Photo by NBC News
In 1995, divers discovered bizarre configurations about 6 feet in diameter off the coast of Japan’s Amami-Oshima Island. They resembled crop circles. Were these underwater aliens?
The answer turned out to be a newly classified pufferfish, Torquigener albomaculosus. The “Crop Circle Fish” was among many species that received scientific names over the last year. The International Institute for Species Exploration has listed their their top 10 of nearly 18,000 newly named species.
These obscure creatures may be hidden away in environments that are not populated by people, such as the strange creatures we are discovering deep beneath the ocean. Others are known locally, but only recently noticed by the scientific community. Here are the other nine recognized on this “top 10” list:
Anzu wyliei, also known as “the Chicken From Hell,” is a 10-foot-tall birdlike dinosaur which lived around 66 million years ago in the Dakotas.
The Balanophora coralliformis is a parasitic plant found only on the southwestern slopes of Mount Mingan in the Philippines.

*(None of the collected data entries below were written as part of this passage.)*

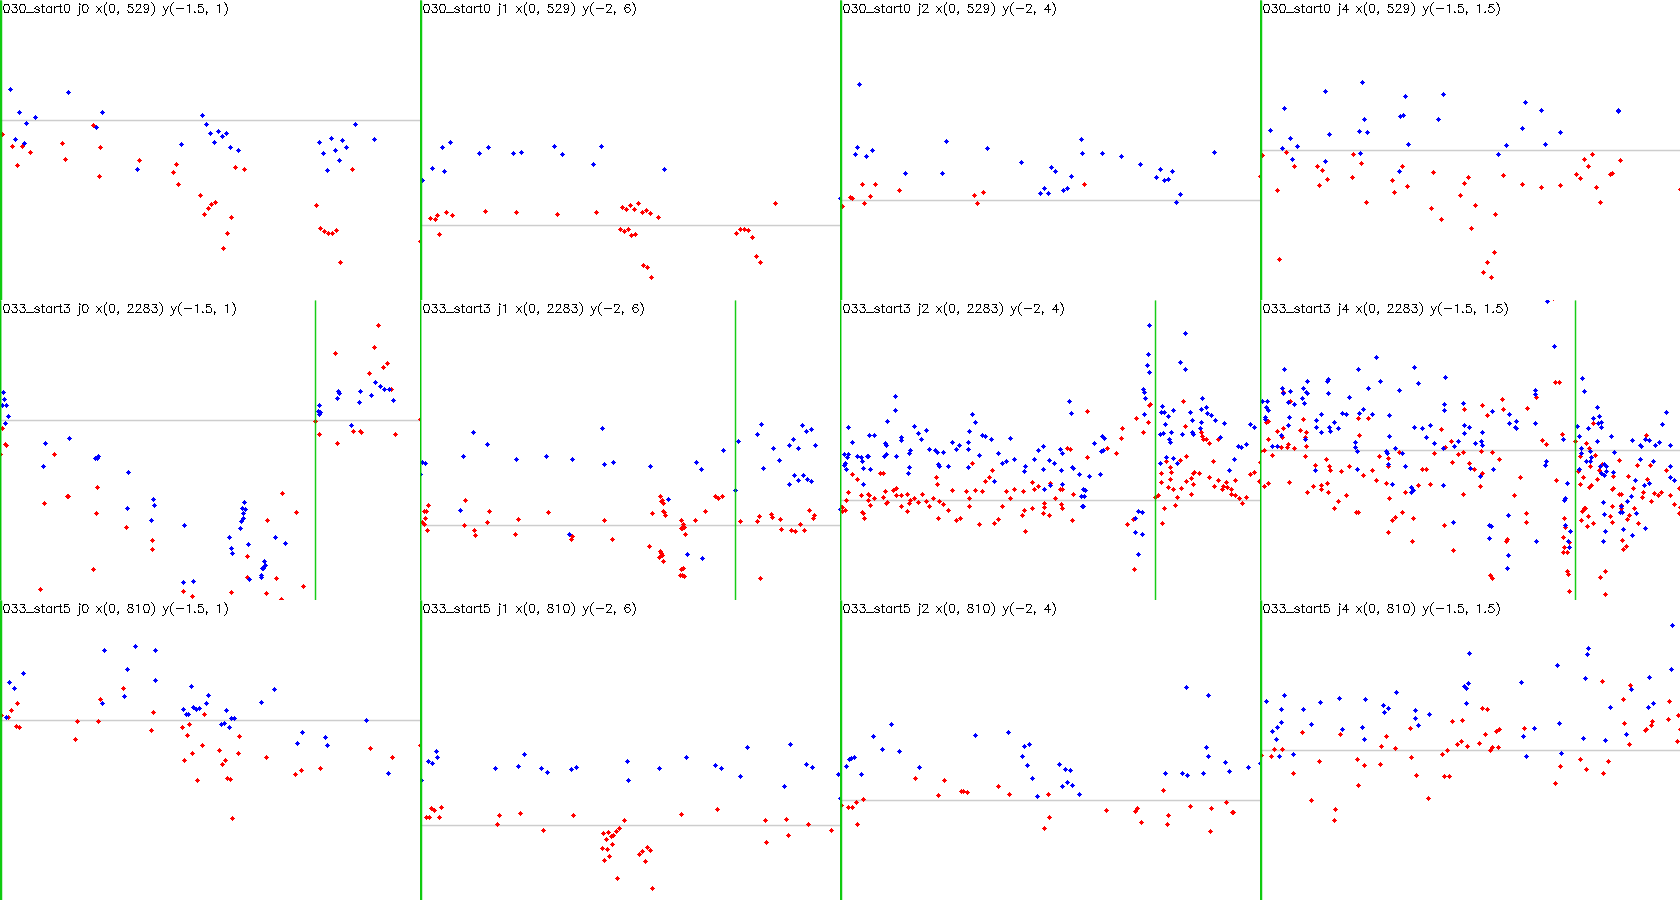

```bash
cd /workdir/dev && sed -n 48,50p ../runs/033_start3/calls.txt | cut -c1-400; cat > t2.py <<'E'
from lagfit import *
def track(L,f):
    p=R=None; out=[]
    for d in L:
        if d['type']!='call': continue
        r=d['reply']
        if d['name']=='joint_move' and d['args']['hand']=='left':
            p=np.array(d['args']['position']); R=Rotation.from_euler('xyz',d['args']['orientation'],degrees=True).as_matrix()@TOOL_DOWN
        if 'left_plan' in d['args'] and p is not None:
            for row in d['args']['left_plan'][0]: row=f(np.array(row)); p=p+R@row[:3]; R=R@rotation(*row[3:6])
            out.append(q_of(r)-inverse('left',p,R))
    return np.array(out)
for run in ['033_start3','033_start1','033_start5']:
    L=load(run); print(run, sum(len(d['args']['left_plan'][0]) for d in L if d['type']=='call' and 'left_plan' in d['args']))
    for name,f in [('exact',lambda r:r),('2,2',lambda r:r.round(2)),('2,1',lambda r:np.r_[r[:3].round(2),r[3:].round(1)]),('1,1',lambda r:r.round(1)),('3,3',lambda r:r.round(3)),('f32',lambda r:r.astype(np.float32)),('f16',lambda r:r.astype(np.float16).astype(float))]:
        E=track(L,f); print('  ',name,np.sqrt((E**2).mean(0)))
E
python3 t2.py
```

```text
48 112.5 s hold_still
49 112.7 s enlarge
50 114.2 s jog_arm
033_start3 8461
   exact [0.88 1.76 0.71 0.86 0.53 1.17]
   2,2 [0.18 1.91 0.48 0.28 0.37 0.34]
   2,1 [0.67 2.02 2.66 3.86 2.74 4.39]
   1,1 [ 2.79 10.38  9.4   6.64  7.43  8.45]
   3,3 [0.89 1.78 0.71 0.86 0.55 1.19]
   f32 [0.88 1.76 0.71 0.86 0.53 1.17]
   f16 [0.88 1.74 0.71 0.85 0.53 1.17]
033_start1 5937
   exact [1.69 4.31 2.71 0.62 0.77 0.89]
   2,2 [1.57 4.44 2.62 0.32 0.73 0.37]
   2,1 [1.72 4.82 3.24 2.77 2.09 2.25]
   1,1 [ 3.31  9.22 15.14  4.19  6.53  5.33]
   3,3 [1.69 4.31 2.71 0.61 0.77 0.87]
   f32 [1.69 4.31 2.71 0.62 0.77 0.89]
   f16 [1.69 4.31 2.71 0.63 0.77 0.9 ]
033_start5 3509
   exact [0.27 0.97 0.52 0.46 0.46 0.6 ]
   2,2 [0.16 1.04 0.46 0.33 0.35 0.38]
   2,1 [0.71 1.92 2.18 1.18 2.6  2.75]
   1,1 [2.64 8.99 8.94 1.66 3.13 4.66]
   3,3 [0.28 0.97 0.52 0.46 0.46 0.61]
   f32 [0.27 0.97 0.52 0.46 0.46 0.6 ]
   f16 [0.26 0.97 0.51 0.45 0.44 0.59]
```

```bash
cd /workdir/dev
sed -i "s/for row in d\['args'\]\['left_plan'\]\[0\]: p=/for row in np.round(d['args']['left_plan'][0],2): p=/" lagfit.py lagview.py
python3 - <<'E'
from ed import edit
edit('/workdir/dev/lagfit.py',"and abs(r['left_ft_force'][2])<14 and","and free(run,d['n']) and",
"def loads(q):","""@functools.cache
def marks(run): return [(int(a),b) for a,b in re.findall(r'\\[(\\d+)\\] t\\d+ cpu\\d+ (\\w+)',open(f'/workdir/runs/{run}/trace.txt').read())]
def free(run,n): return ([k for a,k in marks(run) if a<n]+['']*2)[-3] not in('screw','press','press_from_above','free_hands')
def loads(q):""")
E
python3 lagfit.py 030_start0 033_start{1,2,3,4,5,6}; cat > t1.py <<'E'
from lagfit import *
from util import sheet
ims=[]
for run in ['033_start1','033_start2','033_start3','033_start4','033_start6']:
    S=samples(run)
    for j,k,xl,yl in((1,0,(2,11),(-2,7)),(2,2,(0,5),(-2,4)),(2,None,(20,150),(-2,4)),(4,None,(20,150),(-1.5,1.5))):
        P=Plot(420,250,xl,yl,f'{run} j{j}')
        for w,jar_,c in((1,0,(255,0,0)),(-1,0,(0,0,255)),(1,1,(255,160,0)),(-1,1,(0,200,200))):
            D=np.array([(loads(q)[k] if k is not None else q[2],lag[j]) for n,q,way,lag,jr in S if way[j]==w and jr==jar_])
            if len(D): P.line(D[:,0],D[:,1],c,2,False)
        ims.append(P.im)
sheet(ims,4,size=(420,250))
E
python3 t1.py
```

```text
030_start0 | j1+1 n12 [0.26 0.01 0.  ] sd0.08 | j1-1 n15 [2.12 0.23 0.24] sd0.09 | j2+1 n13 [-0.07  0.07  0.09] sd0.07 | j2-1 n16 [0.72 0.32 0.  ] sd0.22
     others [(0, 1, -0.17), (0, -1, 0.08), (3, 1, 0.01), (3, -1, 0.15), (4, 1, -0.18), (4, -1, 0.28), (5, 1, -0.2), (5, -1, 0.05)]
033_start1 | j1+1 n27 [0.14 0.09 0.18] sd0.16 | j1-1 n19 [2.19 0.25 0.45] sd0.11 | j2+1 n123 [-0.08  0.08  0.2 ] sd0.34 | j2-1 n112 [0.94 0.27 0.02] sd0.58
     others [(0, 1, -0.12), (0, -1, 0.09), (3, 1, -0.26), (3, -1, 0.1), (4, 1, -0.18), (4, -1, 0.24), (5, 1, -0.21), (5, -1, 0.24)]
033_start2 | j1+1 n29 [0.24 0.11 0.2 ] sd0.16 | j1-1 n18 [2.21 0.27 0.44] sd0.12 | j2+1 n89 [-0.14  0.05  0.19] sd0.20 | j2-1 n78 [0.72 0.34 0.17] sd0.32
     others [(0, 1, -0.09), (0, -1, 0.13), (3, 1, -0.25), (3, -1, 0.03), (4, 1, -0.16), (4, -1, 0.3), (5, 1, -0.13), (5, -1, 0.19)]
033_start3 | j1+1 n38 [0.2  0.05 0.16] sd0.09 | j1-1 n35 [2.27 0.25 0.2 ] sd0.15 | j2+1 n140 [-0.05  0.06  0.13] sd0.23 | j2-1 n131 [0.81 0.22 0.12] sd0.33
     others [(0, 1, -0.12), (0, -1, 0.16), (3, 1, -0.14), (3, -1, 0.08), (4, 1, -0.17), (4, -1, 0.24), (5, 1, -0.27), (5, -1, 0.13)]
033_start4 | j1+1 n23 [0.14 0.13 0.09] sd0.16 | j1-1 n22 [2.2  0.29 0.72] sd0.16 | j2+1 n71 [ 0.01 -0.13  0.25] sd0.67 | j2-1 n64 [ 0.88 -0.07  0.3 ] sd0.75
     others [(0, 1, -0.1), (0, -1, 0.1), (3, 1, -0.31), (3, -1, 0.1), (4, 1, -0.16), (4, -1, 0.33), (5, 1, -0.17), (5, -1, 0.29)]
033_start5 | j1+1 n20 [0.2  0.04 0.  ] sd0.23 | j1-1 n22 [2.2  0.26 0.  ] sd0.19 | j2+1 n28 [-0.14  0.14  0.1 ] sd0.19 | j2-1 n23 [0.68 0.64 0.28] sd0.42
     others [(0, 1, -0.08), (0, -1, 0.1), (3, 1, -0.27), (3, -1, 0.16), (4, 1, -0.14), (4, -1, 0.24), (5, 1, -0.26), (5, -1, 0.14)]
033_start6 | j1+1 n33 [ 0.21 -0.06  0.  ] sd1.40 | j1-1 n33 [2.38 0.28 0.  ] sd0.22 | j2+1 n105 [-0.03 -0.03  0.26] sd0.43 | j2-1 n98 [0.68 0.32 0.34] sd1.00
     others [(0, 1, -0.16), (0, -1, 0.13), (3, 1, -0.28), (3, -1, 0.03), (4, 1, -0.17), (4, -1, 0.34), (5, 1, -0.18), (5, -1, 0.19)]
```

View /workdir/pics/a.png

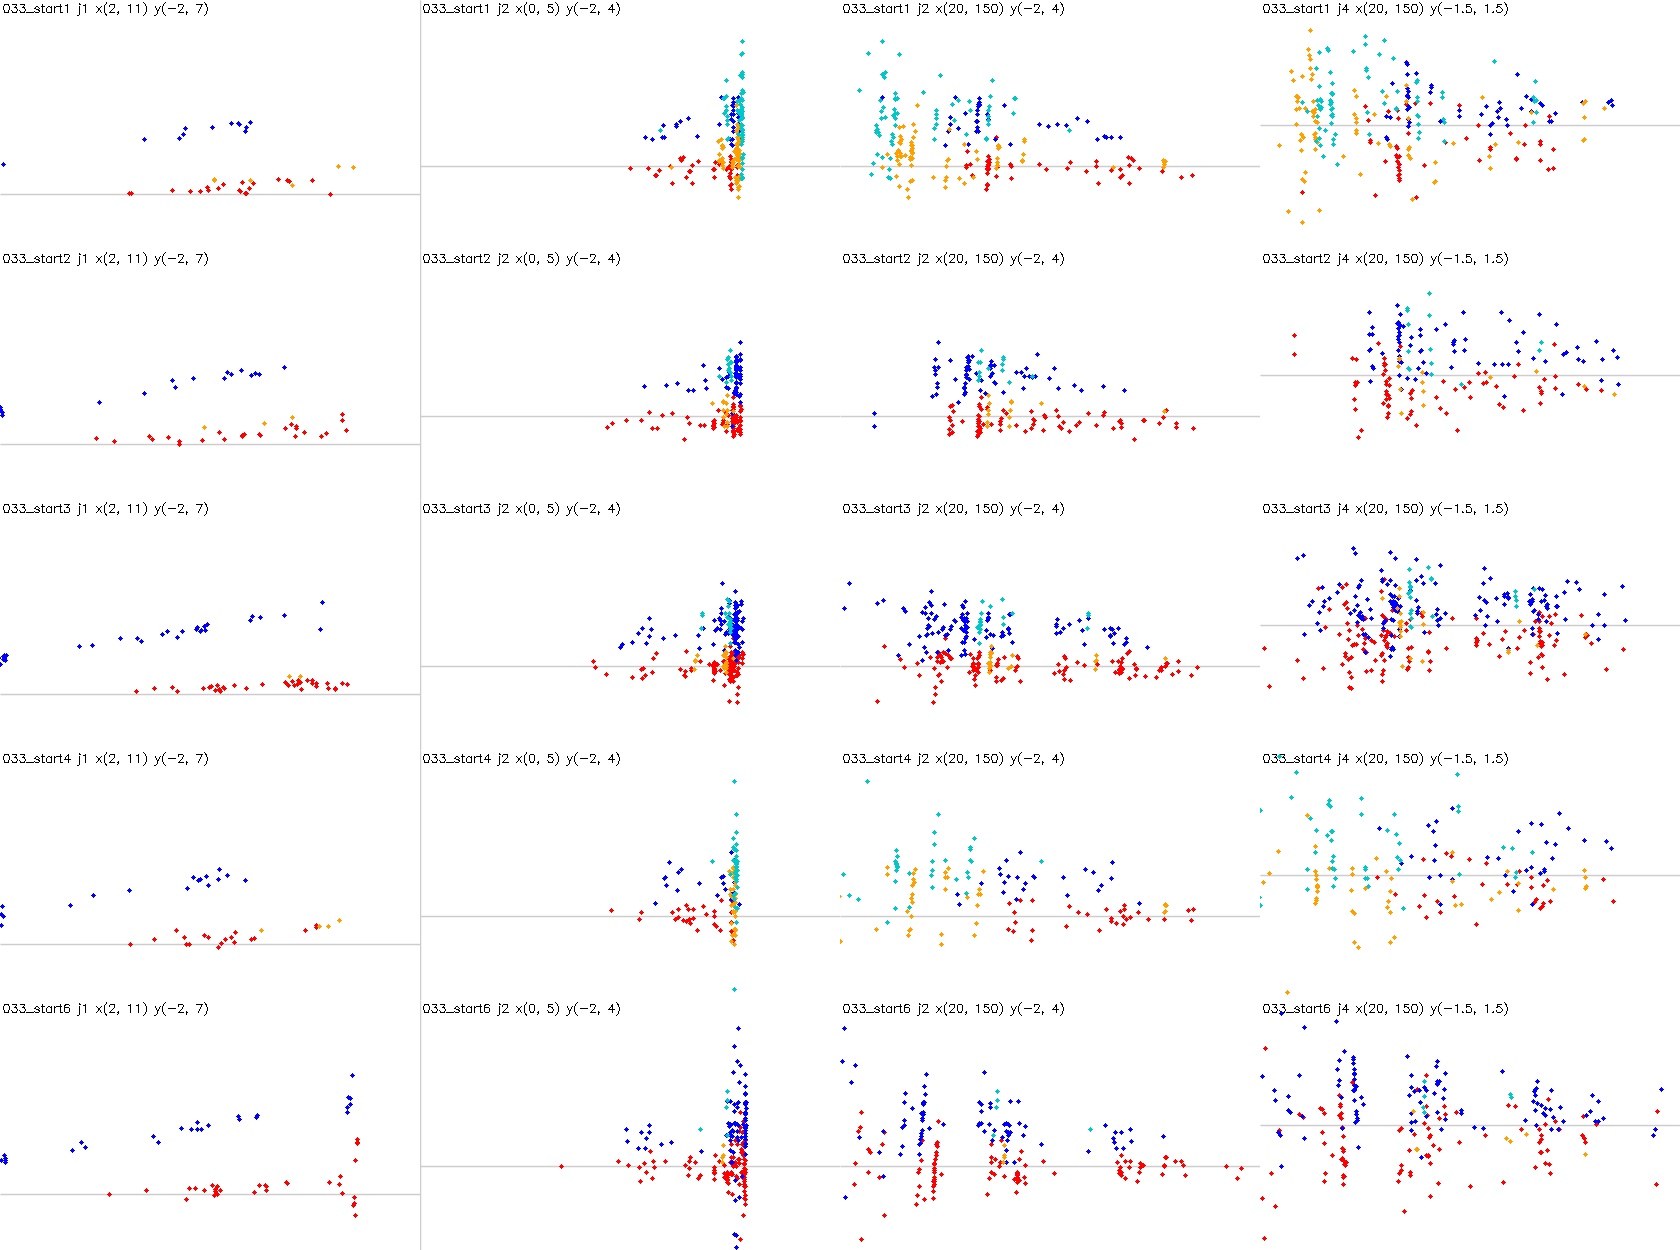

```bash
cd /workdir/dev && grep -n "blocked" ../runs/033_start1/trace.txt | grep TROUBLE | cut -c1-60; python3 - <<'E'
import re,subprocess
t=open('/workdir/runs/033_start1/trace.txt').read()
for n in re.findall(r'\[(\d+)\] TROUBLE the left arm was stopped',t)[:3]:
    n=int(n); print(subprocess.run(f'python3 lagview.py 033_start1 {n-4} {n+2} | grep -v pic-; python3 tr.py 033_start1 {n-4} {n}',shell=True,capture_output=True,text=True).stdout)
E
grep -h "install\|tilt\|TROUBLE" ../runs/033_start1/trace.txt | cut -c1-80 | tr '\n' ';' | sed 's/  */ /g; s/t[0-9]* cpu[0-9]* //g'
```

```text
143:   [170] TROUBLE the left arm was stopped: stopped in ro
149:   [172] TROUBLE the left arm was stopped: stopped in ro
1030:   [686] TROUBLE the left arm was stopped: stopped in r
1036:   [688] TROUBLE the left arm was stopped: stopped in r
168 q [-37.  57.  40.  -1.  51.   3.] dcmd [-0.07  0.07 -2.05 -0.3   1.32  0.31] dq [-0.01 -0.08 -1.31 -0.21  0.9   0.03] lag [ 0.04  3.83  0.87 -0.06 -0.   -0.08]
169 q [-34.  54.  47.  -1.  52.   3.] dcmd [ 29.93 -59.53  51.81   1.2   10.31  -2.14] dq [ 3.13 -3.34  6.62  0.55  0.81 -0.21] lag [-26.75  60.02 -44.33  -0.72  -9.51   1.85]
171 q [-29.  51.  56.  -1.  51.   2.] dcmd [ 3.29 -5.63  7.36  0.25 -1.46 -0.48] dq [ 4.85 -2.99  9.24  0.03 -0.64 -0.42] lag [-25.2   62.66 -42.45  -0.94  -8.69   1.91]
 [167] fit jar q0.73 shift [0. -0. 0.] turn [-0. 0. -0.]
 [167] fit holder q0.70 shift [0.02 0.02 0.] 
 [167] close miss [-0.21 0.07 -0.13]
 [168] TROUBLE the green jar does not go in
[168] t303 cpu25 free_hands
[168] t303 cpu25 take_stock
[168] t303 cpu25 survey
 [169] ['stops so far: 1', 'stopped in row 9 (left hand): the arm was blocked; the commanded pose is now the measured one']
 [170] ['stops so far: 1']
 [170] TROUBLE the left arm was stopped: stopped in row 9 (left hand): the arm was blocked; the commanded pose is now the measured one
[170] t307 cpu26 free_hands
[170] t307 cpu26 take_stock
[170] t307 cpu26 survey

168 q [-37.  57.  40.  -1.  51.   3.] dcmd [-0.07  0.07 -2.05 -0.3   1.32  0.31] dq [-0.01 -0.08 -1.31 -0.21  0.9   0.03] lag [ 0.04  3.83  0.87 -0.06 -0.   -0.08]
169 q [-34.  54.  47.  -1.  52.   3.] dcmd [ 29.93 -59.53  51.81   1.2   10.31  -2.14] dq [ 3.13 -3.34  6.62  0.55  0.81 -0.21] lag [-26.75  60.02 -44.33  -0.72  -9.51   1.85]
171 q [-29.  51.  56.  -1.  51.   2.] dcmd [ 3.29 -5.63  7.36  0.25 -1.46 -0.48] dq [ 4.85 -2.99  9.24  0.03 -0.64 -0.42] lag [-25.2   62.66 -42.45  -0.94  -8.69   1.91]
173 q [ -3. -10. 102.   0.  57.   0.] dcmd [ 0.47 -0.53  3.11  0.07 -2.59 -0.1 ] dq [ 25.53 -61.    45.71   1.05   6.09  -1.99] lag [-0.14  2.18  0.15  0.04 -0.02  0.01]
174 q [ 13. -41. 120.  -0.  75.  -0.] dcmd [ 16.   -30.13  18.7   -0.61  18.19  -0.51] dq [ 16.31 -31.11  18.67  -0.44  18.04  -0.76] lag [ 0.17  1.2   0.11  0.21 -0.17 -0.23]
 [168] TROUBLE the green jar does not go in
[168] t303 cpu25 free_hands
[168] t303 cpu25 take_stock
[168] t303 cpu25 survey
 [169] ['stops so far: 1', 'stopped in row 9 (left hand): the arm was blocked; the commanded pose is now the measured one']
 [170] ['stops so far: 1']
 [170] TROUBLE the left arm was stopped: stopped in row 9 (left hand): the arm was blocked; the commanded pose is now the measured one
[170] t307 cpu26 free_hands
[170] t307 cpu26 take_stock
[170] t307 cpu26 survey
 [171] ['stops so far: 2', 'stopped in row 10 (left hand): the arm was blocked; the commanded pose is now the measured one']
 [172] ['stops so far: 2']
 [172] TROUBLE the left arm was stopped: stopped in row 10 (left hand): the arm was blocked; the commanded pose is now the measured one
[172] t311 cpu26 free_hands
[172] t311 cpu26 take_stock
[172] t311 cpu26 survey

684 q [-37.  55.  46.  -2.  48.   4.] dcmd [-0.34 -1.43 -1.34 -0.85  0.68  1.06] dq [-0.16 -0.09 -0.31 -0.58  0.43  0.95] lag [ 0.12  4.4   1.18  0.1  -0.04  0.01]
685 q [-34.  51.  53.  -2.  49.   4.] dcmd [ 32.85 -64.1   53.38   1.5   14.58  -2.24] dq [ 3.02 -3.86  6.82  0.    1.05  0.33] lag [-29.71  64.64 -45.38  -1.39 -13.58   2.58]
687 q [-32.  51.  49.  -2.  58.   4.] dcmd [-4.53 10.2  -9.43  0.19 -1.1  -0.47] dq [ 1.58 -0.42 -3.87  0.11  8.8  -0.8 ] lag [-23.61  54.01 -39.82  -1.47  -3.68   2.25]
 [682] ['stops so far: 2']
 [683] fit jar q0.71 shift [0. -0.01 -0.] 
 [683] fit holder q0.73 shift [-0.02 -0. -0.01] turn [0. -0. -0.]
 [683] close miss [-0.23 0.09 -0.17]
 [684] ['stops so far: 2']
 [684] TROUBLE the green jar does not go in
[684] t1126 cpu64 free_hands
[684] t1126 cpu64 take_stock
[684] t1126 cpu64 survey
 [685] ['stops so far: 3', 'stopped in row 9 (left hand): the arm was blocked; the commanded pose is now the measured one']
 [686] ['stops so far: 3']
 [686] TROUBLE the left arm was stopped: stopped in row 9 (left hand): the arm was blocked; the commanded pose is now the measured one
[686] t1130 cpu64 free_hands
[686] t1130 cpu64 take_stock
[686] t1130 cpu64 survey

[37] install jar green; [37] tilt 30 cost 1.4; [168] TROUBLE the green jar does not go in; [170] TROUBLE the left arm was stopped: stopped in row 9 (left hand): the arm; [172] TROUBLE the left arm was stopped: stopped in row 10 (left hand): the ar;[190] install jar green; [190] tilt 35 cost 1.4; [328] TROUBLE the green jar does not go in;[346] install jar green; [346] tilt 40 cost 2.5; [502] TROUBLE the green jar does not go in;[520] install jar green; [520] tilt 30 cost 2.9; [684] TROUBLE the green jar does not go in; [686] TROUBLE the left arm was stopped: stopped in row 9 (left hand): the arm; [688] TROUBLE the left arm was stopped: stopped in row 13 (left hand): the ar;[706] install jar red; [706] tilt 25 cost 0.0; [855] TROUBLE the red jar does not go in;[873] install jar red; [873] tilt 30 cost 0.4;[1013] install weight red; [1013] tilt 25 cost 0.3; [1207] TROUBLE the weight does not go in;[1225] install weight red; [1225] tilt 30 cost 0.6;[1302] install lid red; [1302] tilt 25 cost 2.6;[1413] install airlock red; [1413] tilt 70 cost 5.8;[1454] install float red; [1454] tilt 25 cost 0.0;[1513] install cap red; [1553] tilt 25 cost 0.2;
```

It has a unique, coral-like appearance because of branches of above-ground tubers which have a coarse texture.
The bizarre Cebrennus rechenbergi, or cartwheeling spider, uses a strange flipping motion to propel itself over the sands of Morocco.
Dendrogramma enigmatica are multicellular animals resembling mushrooms. Not only a new species, they may represent an entirely new phylum!
The so-called Bone-house wasp, Deuteragenia ossarium, from southeast China, uses corpses of ants to ward off predators by stuffing them into crevices on the outside of the nest.
The Limnonectes larvaepartus is a fanged frog from Sulawesi Island, Indonesia, that gives live birth to tadpoles that are deposited into pools of water. Other species hatch from eggs.
The Phryganistria tamdaoensis, discovered in Vietnam, is the world’s second longest insect.
A Sea Slug, Phyllodesmium acanthorhinum, is a particularly beautiful variety that might be a sort of “missing link” in the sea slug world.
A Mexican plant had been used for years in “nacimientos,” or altar scenes depicting the birth of Christ, by villagers in Sierra de Tepoztlán, Tlayacapan, San José de los Laureles, and Tepoztlán. It turned out to be a species of Bromeliad previously unknown to science. It’s been dubbed Tillandsia religiosa.
These are only ten from thousands of newly classified species. As we continue to seek perhaps we’ll finally be giving scientific names to some of the legendary creatures such as Bigfoot that have eluded and fascinated seekers for centuries.